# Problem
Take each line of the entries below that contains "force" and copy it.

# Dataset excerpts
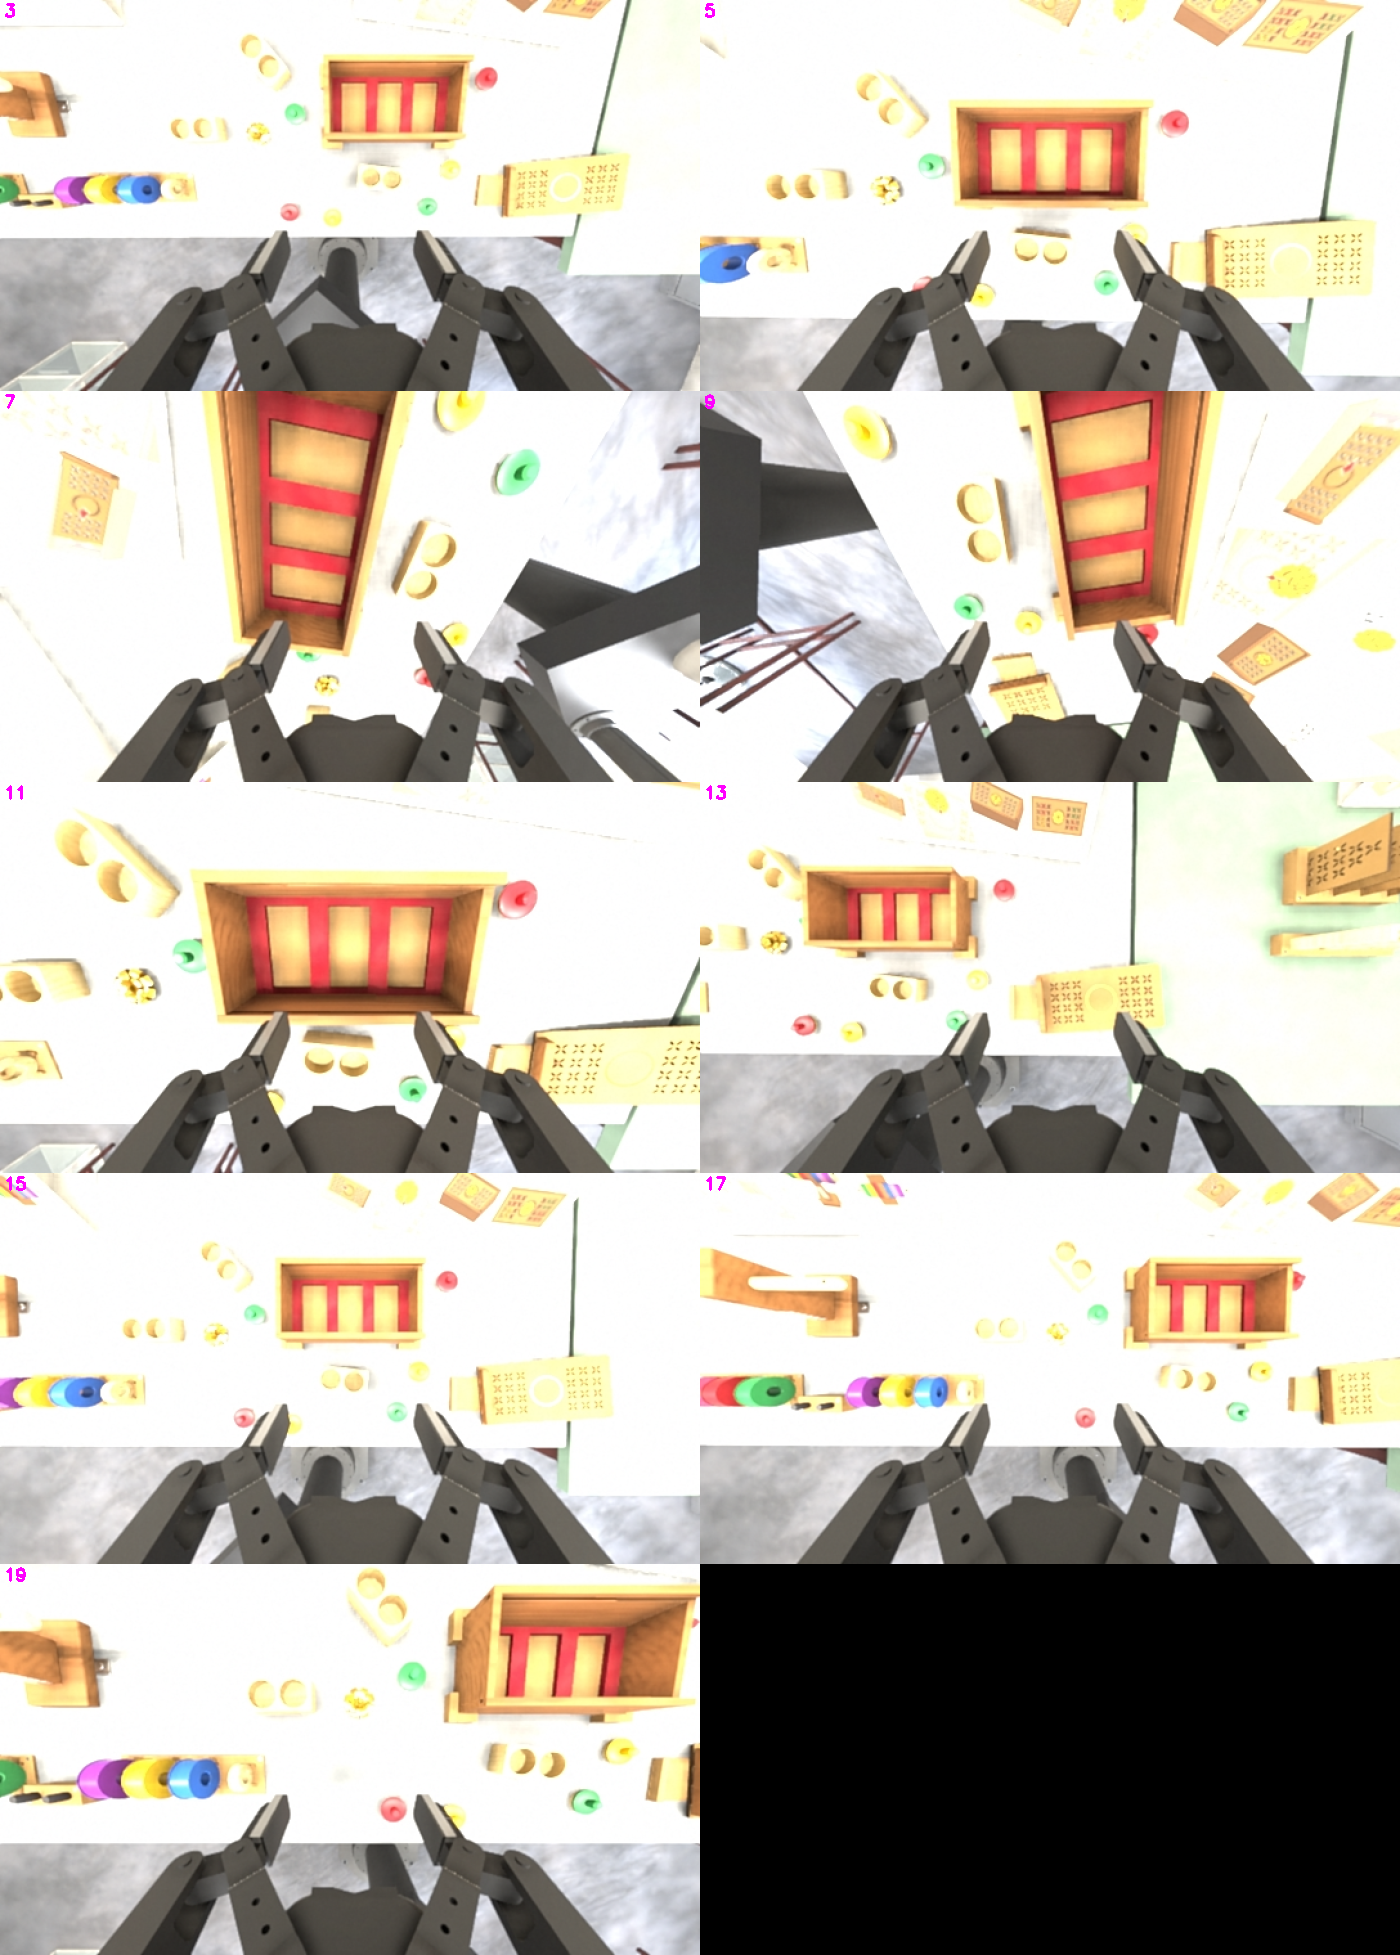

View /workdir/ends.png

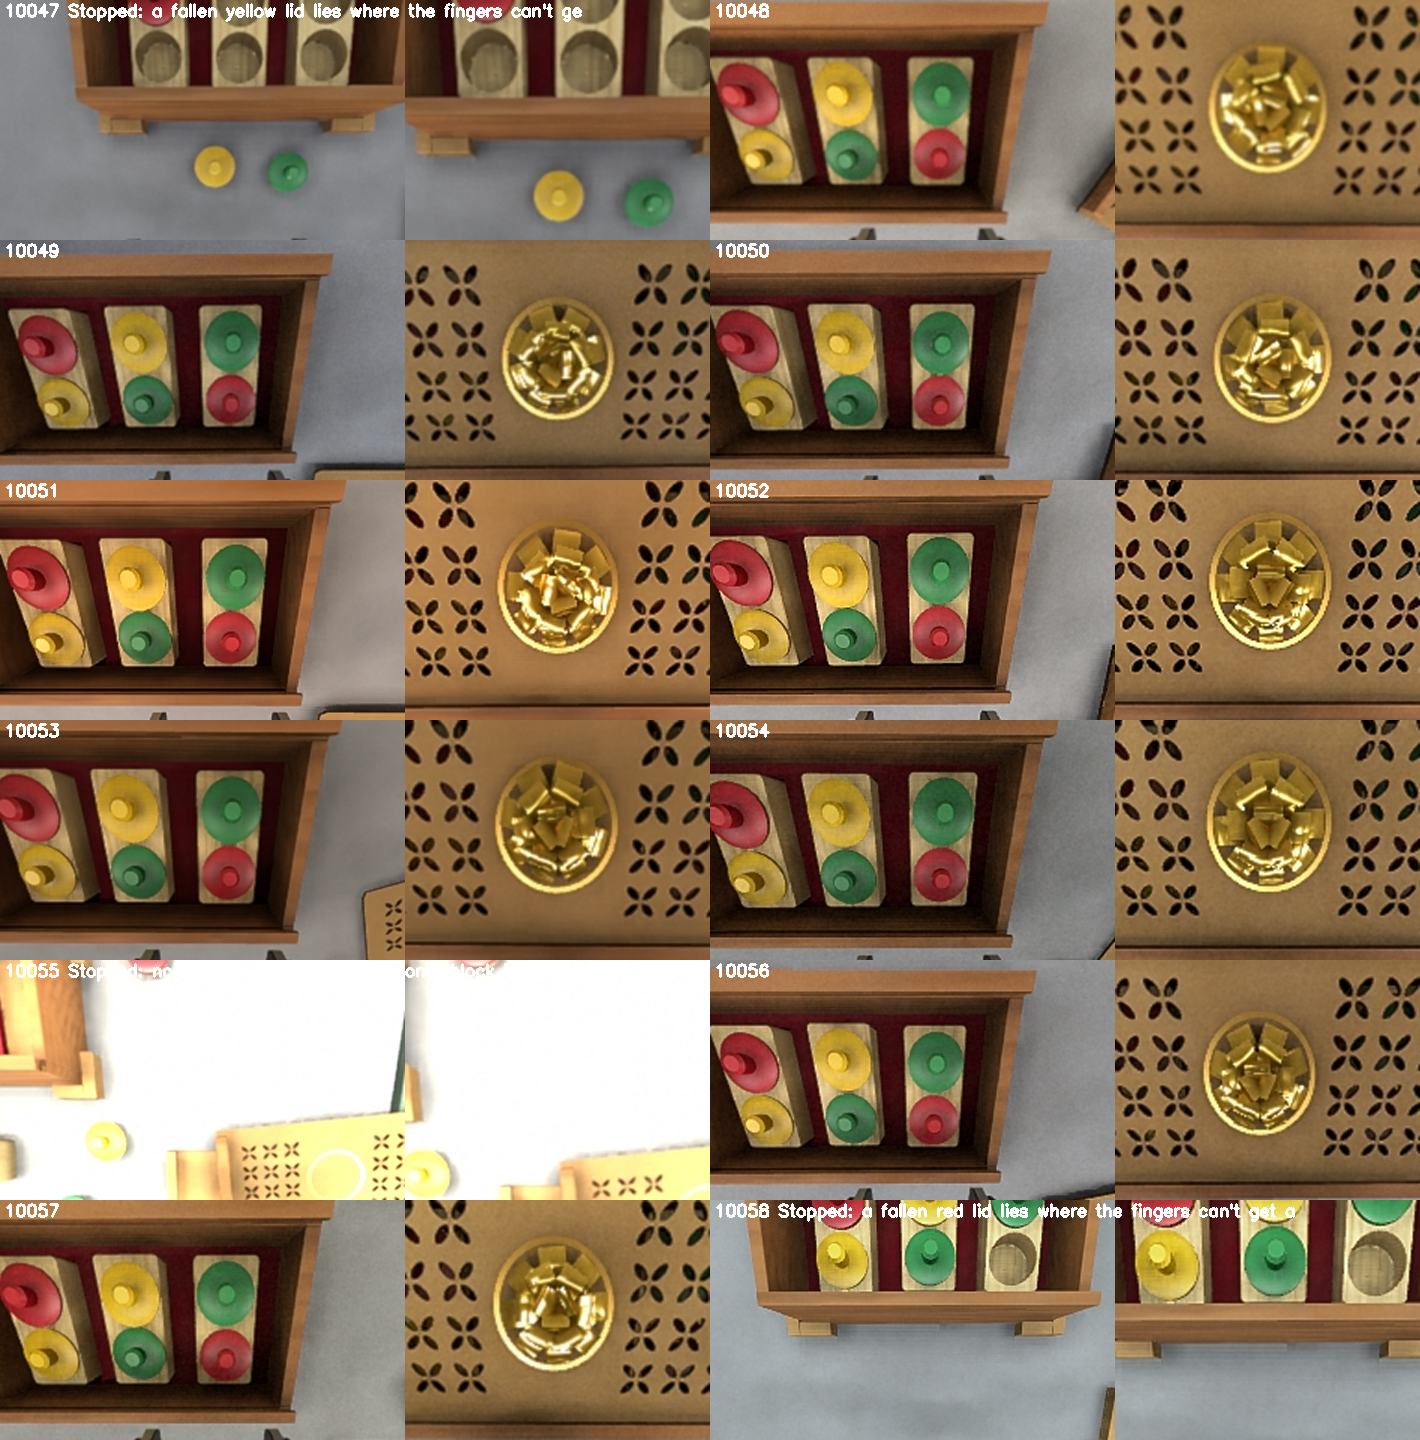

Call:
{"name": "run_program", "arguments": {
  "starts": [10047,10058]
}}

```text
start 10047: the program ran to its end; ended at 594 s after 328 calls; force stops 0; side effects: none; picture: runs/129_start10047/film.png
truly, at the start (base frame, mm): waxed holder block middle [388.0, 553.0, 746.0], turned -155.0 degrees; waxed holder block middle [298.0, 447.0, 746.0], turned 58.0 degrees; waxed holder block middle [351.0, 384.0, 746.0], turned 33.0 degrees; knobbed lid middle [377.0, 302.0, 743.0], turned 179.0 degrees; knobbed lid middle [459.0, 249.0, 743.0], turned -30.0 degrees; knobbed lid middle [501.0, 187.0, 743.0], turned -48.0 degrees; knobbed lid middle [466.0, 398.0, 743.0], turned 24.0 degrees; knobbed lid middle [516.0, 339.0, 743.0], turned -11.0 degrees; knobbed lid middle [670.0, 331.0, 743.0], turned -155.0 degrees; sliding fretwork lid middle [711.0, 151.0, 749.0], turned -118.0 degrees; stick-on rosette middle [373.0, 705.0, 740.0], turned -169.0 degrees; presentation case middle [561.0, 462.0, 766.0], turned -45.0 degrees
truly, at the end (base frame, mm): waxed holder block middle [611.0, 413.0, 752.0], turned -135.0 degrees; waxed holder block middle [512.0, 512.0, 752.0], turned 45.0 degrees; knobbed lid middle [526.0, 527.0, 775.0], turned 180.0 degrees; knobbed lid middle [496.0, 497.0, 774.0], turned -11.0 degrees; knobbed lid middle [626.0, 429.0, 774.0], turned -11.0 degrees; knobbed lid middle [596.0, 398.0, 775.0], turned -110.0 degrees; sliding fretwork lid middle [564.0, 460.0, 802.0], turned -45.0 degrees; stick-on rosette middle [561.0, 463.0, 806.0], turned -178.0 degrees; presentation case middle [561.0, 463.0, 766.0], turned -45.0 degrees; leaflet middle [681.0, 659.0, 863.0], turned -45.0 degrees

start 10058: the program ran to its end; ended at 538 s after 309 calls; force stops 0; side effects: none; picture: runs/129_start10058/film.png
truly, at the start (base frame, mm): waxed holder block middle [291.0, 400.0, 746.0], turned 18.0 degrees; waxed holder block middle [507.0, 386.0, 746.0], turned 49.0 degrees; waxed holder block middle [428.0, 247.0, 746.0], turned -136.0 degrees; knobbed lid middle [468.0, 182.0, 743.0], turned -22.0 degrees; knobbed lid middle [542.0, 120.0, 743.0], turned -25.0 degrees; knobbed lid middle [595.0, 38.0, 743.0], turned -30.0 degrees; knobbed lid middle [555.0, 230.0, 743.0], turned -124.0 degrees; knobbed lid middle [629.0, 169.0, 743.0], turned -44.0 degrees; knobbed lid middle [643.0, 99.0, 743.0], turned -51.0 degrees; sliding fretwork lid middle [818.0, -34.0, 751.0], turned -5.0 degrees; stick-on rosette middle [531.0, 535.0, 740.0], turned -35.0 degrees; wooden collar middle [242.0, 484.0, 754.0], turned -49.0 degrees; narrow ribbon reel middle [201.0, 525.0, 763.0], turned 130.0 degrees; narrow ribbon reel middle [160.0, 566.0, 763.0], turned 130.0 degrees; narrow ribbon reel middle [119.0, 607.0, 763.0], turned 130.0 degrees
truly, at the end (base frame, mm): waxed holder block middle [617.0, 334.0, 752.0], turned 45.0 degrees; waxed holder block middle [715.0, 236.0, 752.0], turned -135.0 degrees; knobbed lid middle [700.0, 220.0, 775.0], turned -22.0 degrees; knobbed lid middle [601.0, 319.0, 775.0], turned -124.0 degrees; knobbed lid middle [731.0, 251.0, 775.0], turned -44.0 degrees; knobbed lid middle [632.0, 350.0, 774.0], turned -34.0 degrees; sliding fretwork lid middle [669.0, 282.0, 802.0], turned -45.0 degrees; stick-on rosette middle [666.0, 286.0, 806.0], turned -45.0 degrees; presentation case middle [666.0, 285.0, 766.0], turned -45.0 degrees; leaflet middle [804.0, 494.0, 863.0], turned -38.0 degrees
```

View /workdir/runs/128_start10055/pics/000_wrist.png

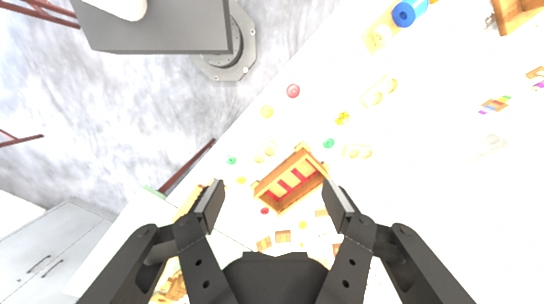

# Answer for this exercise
start 10047: the program ran to its end; ended at 594 s after 328 calls; force stops 0; side effects: none; picture: runs/129_start10047/film.png
start 10058: the program ran to its end; ended at 538 s after 309 calls; force stops 0; side effects: none; picture: runs/129_start10058/film.png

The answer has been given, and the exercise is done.